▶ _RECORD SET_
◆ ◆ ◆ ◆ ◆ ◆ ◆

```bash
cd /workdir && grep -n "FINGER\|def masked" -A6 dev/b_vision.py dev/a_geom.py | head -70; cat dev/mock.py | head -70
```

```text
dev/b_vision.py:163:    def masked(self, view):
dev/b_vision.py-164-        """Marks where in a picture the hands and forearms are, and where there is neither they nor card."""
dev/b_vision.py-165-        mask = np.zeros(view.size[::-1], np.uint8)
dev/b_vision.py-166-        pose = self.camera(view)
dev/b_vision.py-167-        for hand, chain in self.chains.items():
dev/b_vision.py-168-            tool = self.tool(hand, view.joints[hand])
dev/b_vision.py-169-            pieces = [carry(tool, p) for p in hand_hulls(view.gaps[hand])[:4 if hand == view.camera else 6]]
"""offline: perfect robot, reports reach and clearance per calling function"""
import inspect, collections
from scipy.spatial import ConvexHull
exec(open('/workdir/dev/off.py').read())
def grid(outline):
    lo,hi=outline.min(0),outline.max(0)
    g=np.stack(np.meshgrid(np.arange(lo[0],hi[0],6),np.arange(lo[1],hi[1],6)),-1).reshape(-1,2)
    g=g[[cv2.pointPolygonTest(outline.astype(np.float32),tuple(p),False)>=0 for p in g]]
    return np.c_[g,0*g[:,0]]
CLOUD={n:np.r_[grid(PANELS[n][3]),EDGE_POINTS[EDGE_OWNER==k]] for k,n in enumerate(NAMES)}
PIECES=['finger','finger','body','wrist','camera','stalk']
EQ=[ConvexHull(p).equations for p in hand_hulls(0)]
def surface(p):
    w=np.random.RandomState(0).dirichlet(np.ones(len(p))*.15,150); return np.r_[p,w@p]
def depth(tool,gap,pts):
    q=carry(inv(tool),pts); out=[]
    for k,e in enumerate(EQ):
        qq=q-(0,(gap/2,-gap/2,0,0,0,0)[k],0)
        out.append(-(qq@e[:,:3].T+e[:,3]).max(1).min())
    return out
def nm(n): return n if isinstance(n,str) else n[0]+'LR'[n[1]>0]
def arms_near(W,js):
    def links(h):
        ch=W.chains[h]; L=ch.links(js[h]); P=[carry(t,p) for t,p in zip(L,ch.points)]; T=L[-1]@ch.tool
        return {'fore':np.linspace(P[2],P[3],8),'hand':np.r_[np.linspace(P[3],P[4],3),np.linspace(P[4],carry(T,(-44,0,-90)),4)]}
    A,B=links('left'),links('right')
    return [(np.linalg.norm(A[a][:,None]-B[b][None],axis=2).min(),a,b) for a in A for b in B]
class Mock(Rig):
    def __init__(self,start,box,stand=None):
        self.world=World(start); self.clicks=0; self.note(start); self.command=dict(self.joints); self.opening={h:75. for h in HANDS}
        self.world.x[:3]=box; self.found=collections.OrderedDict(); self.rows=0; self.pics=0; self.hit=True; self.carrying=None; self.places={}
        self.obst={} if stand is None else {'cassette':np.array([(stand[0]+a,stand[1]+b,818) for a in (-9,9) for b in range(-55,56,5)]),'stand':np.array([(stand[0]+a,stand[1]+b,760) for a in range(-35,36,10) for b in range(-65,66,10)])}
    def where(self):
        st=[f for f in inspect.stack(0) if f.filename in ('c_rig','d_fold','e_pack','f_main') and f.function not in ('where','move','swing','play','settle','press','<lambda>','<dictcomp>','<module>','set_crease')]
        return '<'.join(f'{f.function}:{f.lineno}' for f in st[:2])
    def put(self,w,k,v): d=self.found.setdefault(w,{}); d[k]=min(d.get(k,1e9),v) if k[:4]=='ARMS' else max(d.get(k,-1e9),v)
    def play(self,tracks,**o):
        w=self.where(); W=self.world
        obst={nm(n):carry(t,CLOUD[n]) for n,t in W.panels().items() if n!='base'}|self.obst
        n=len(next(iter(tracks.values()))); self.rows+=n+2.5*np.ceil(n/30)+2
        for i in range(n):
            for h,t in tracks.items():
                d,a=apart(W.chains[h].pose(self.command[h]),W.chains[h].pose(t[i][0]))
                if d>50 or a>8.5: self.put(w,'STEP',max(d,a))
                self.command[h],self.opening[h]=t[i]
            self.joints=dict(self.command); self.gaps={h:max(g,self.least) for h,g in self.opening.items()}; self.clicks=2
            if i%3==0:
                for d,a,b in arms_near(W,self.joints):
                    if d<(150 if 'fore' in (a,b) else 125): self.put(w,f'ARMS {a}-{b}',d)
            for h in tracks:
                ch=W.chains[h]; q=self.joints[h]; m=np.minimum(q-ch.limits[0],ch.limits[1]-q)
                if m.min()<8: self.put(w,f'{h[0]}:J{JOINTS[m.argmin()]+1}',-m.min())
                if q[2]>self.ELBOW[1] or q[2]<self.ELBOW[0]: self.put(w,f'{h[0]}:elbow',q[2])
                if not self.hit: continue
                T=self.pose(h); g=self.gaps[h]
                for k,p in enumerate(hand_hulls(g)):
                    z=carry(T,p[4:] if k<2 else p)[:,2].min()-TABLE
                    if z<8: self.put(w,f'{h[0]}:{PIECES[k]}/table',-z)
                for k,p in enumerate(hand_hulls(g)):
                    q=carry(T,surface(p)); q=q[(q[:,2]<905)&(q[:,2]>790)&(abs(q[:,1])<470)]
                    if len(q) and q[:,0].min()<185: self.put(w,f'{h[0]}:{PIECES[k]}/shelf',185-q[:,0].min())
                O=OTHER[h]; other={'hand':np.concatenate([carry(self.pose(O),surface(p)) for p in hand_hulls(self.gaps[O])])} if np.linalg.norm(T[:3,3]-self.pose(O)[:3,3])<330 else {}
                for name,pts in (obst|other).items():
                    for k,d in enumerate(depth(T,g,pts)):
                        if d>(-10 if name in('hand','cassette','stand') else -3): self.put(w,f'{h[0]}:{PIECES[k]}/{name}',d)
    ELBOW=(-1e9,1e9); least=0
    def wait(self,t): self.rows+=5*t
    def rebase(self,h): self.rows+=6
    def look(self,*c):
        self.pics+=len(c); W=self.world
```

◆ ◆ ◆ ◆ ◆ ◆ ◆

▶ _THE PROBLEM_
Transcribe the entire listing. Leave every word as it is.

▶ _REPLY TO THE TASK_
```bash
cd /workdir && grep -n "FINGER\|def masked" -A6 dev/b_vision.py dev/a_geom.py | head -70; cat dev/mock.py | head -70
```

```text
dev/b_vision.py:163:    def masked(self, view):
dev/b_vision.py-164-        """Marks where in a picture the hands and forearms are, and where there is neither they nor card."""
dev/b_vision.py-165-        mask = np.zeros(view.size[::-1], np.uint8)
dev/b_vision.py-166-        pose = self.camera(view)
dev/b_vision.py-167-        for hand, chain in self.chains.items():
dev/b_vision.py-168-            tool = self.tool(hand, view.joints[hand])
dev/b_vision.py-169-            pieces = [carry(tool, p) for p in hand_hulls(view.gaps[hand])[:4 if hand == view.camera else 6]]
"""offline: perfect robot, reports reach and clearance per calling function"""
import inspect, collections
from scipy.spatial import ConvexHull
exec(open('/workdir/dev/off.py').read())
def grid(outline):
    lo,hi=outline.min(0),outline.max(0)
    g=np.stack(np.meshgrid(np.arange(lo[0],hi[0],6),np.arange(lo[1],hi[1],6)),-1).reshape(-1,2)
    g=g[[cv2.pointPolygonTest(outline.astype(np.float32),tuple(p),False)>=0 for p in g]]
    return np.c_[g,0*g[:,0]]
CLOUD={n:np.r_[grid(PANELS[n][3]),EDGE_POINTS[EDGE_OWNER==k]] for k,n in enumerate(NAMES)}
PIECES=['finger','finger','body','wrist','camera','stalk']
EQ=[ConvexHull(p).equations for p in hand_hulls(0)]
def surface(p):
    w=np.random.RandomState(0).dirichlet(np.ones(len(p))*.15,150); return np.r_[p,w@p]
def depth(tool,gap,pts):
    q=carry(inv(tool),pts); out=[]
    for k,e in enumerate(EQ):
        qq=q-(0,(gap/2,-gap/2,0,0,0,0)[k],0)
        out.append(-(qq@e[:,:3].T+e[:,3]).max(1).min())
    return out
def nm(n): return n if isinstance(n,str) else n[0]+'LR'[n[1]>0]
def arms_near(W,js):
    def links(h):
        ch=W.chains[h]; L=ch.links(js[h]); P=[carry(t,p) for t,p in zip(L,ch.points)]; T=L[-1]@ch.tool
        return {'fore':np.linspace(P[2],P[3],8),'hand':np.r_[np.linspace(P[3],P[4],3),np.linspace(P[4],carry(T,(-44,0,-90)),4)]}
    A,B=links('left'),links('right')
    return [(np.linalg.norm(A[a][:,None]-B[b][None],axis=2).min(),a,b) for a in A for b in B]
class Mock(Rig):
    def __init__(self,start,box,stand=None):
        self.world=World(start); self.clicks=0; self.note(start); self.command=dict(self.joints); self.opening={h:75. for h in HANDS}
        self.world.x[:3]=box; self.found=collections.OrderedDict(); self.rows=0; self.pics=0; self.hit=True; self.carrying=None; self.places={}
        self.obst={} if stand is None else {'cassette':np.array([(stand[0]+a,stand[1]+b,818) for a in (-9,9) for b in range(-55,56,5)]),'stand':np.array([(stand[0]+a,stand[1]+b,760) for a in range(-35,36,10) for b in range(-65,66,10)])}
    def where(self):
        st=[f for f in inspect.stack(0) if f.filename in ('c_rig','d_fold','e_pack','f_main') and f.function not in ('where','move','swing','play','settle','press','<lambda>','<dictcomp>','<module>','set_crease')]
        return '<'.join(f'{f.function}:{f.lineno}' for f in st[:2])
    def put(self,w,k,v): d=self.found.setdefault(w,{}); d[k]=min(d.get(k,1e9),v) if k[:4]=='ARMS' else max(d.get(k,-1e9),v)
    def play(self,tracks,**o):
        w=self.where(); W=self.world
        obst={nm(n):carry(t,CLOUD[n]) for n,t in W.panels().items() if n!='base'}|self.obst
        n=len(next(iter(tracks.values()))); self.rows+=n+2.5*np.ceil(n/30)+2
        for i in range(n):
            for h,t in tracks.items():
                d,a=apart(W.chains[h].pose(self.command[h]),W.chains[h].pose(t[i][0]))
                if d>50 or a>8.5: self.put(w,'STEP',max(d,a))
                self.command[h],self.opening[h]=t[i]
            self.joints=dict(self.command); self.gaps={h:max(g,self.least) for h,g in self.opening.items()}; self.clicks=2
            if i%3==0:
                for d,a,b in arms_near(W,self.joints):
                    if d<(150 if 'fore' in (a,b) else 125): self.put(w,f'ARMS {a}-{b}',d)
            for h in tracks:
                ch=W.chains[h]; q=self.joints[h]; m=np.minimum(q-ch.limits[0],ch.limits[1]-q)
                if m.min()<8: self.put(w,f'{h[0]}:J{JOINTS[m.argmin()]+1}',-m.min())
                if q[2]>self.ELBOW[1] or q[2]<self.ELBOW[0]: self.put(w,f'{h[0]}:elbow',q[2])
                if not self.hit: continue
                T=self.pose(h); g=self.gaps[h]
                for k,p in enumerate(hand_hulls(g)):
                    z=carry(T,p[4:] if k<2 else p)[:,2].min()-TABLE
                    if z<8: self.put(w,f'{h[0]}:{PIECES[k]}/table',-z)
                for k,p in enumerate(hand_hulls(g)):
                    q=carry(T,surface(p)); q=q[(q[:,2]<905)&(q[:,2]>790)&(abs(q[:,1])<470)]
                    if len(q) and q[:,0].min()<185: self.put(w,f'{h[0]}:{PIECES[k]}/shelf',185-q[:,0].min())
                O=OTHER[h]; other={'hand':np.concatenate([carry(self.pose(O),surface(p)) for p in hand_hulls(self.gaps[O])])} if np.linalg.norm(T[:3,3]-self.pose(O)[:3,3])<330 else {}
                for name,pts in (obst|other).items():
                    for k,d in enumerate(depth(T,g,pts)):
                        if d>(-10 if name in('hand','cassette','stand') else -3): self.put(w,f'{h[0]}:{PIECES[k]}/{name}',d)
    ELBOW=(-1e9,1e9); least=0
    def wait(self,t): self.rows+=5*t
    def rebase(self,h): self.rows+=6
    def look(self,*c):
        self.pics+=len(c); W=self.world
```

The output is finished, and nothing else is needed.